O Valle Calchaquí, no noroeste argentino, é extenso e encadeia módulos de vinhas ao longo de seu serpenteante território. Cachi ocupa o extremo norte desse sistema e, no ponto mais afastado, já nas montanhas, existe um pequeno e remoto vinhedo que ganhou fama com seus vinhos de Cachi únicos: se chama “Adentro” – por estar localizado em Cachi Adentro, por isso o nome – e foi estabelecido por um alpinista suíço que se apaixonou pela cordilheira.
É o que conta Christian Gotz, que durante uma viagem pelo norte buscando montanhas para escalar foi fisgado pelo feitiço calchaquí, em Salta. Em especial o Nevado de Cachi, cordão coroado por um pico a 6.380 metros que ele tentou alcançar em pelo menos duas oportunidades, sem conseguir chegar ao topo. Assim gigante e singular é essa montanha.
A expressão dos vinhos de Cachi
Mas nem só de montanhas vive este suíço. Gotz também ficou encantado pelos vinhos de Cachi: cativado pela profundidade e pureza desse terroir, ele decidiu se instalar em uma casa com vista para a montanha e o vinhedo. Iniciou a sua plantação em 2006 e atualmente tem 8,25 hectares, que cuida carinhosamente com a ajuda de seus cachorros.

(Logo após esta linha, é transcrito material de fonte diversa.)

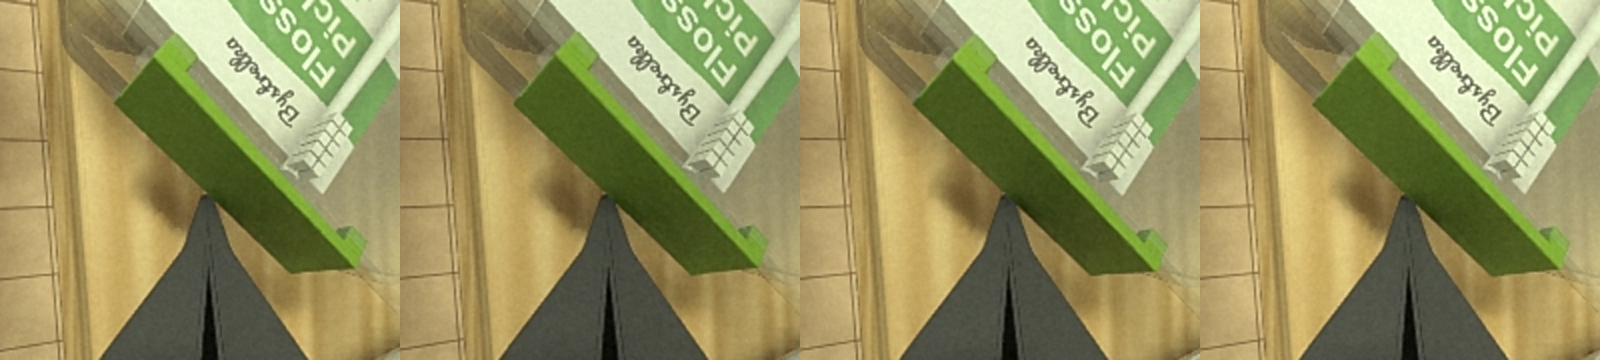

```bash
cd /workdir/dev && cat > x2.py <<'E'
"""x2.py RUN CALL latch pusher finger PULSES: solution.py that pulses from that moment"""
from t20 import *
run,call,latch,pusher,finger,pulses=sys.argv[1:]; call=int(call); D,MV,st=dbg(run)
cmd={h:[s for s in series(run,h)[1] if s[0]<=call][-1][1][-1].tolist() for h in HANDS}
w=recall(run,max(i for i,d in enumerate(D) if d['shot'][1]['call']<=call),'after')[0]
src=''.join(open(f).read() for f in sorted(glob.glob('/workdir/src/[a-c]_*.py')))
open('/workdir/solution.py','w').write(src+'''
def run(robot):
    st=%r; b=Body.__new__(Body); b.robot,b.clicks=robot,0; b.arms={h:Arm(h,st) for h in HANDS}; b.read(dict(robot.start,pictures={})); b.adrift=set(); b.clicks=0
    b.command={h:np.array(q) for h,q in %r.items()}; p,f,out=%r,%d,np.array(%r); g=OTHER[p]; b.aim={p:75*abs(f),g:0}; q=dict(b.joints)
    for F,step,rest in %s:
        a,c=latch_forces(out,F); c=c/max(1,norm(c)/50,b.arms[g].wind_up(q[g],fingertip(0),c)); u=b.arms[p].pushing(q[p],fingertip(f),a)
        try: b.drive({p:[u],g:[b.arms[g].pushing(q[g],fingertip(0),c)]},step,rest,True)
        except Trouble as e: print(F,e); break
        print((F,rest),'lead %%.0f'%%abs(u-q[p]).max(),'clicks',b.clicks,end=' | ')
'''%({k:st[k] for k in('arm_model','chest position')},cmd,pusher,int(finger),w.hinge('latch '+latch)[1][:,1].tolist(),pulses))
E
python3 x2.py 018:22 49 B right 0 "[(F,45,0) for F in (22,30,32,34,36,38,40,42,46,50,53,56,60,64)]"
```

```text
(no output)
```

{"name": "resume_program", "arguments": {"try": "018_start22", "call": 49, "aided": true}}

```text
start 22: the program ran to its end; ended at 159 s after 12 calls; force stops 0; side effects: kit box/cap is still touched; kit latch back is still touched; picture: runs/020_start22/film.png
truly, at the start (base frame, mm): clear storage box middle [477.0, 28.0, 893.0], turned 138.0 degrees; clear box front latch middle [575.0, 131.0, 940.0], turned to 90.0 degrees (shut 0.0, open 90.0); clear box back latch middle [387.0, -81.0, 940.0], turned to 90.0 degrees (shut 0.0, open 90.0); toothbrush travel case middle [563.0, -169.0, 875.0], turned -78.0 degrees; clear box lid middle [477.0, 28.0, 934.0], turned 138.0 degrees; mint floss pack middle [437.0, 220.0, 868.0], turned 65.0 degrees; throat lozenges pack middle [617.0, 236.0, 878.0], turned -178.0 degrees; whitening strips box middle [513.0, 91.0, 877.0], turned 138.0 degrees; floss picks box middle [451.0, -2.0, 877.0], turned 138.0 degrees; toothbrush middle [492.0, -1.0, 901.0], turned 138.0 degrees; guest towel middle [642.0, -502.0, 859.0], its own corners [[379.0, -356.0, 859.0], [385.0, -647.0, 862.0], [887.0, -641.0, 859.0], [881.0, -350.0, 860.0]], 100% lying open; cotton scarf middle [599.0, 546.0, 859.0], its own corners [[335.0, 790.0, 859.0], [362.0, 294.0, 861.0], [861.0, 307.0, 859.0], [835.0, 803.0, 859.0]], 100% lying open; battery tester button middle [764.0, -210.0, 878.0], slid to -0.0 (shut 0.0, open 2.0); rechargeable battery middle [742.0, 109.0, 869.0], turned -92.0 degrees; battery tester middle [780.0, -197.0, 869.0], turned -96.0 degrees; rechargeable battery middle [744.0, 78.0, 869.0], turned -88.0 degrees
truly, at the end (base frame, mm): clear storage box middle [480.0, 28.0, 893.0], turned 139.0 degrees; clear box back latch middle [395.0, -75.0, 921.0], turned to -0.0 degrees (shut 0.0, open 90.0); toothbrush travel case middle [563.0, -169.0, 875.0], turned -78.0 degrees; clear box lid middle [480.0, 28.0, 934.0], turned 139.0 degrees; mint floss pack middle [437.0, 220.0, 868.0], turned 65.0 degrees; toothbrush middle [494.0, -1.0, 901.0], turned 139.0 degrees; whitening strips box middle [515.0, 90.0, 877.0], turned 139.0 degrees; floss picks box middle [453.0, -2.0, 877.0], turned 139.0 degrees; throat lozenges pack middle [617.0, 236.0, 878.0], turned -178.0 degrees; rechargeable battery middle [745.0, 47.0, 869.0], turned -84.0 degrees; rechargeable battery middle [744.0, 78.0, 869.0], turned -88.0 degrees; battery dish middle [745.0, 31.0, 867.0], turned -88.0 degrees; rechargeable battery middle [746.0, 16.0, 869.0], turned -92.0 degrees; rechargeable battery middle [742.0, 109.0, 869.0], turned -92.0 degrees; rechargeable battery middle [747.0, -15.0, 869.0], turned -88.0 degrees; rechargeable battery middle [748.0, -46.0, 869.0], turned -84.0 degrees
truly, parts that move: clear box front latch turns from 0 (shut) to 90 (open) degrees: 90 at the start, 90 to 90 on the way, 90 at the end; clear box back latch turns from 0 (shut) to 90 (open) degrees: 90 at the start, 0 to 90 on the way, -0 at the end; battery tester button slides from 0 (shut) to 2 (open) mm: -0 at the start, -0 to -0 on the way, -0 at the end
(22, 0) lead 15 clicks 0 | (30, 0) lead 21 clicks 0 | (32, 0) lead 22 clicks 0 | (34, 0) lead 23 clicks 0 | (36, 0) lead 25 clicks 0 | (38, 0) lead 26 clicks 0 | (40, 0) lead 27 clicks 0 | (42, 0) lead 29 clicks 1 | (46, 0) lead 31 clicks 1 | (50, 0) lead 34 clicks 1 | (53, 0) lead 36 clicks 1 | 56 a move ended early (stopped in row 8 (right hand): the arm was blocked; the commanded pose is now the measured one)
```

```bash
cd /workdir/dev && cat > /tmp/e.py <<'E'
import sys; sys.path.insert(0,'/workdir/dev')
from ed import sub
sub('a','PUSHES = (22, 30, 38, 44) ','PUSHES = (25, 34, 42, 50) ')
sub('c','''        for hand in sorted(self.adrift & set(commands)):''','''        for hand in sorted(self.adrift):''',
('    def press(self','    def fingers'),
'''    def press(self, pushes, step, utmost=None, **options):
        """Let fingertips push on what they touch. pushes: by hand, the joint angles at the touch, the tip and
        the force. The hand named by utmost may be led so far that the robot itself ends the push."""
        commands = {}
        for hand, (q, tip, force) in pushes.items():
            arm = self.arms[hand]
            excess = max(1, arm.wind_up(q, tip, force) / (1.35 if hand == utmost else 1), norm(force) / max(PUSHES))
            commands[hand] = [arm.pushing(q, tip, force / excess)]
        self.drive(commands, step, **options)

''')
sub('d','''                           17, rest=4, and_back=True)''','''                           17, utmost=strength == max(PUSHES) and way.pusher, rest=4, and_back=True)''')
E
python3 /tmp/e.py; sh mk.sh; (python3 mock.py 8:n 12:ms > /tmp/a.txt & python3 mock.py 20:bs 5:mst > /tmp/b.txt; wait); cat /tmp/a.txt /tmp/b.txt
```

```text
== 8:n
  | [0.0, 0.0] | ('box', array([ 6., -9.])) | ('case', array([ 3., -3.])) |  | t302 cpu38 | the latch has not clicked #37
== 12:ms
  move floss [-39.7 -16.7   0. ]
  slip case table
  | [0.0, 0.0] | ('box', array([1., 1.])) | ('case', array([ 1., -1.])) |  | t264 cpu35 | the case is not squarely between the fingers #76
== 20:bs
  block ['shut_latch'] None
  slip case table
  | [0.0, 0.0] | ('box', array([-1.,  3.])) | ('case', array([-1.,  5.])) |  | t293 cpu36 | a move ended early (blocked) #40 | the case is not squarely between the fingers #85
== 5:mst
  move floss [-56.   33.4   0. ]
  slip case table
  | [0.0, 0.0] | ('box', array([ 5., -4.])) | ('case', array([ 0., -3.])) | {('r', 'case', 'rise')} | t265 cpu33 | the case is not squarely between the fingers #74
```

“No começo eu ia e voltava da Suíça”, diz, enquanto percorre o vinhedo com a vista, cujo final é delimitado por álamos, “e dessa forma eu conseguia financiar a plantação. Mas no final das contas o desejo de estar perto dos vinhedos foi mais forte que eu, por isso resolvi morar aqui definitivamente”. O nome escolhido para a propriedade é Finca Rio Las Arcas, devido à abundância de árvores dessa espécie que existe na região.
Considerado um dos melhores da zona, tanto pelos vizinhos que compram suas uvas como pelos clientes de outras partes do vale, Gotz cuida de suas plantas com zelo. Cultiva 6 hectares de Malbec, 1 de Merlot e 1,25 de Torrontés. De cada uma das variedades engarrafa seus vinhos da marca Adentro, que se distinguem pela frescura e a pureza da altitude.
Plantados a 2.685 metros sobre o nível do mar, o sol e o frio da montanha dão nervos aos vinhos produzidos por Gotz. Em particular o Adentro Torrontés, que se assemelha a um branco de outro mundo, com aromas herbáceos e paladar espumante. O Merlot também não fica atrás. “É um Chateau Figeac Calchaquí”, se diverte Gotz, pelo caráter herbáceo que desprende, além da fruta negra e o paladar suculento.
Apesar disso, é no Malbec que o terroir brilha com mais singularidade: entre temperado e frutal, é leve com seus taninos finos, e denota um estilo encantador. Precisamente por isso os produtores da região procuram as uvas produzidas na propriedade de Gotz. Alguns, como o enólogo Thibaut Delmotte, as utiliza para a elaboração sem sulfitos, com um estilo de pureza que apaixona.
Um blend e um branco deliciosos
Gotz também engarrafa um blend que ele apelidou de Gran Nevado, com base Malbec e uma parte de Merlot, além de um Torrontés, ambos com fermentação parcial e amadurecimento em barricas. Se o tinto é a continuação dos varietais moldados na barrica, o branco resulta mais exótico, mas igualmente delicioso.
Além dos vinhos de Cachi que produz, este canto do mundo é tão especial como atrativo. Não é à toa que, como um grande ímã, atraiu este alpinista que ainda sonha com os altos picos enquanto vê o vinhedo e a horta crescerem e seus cachorros correm pelo campo. Visitá-lo é uma experiência inesquecível.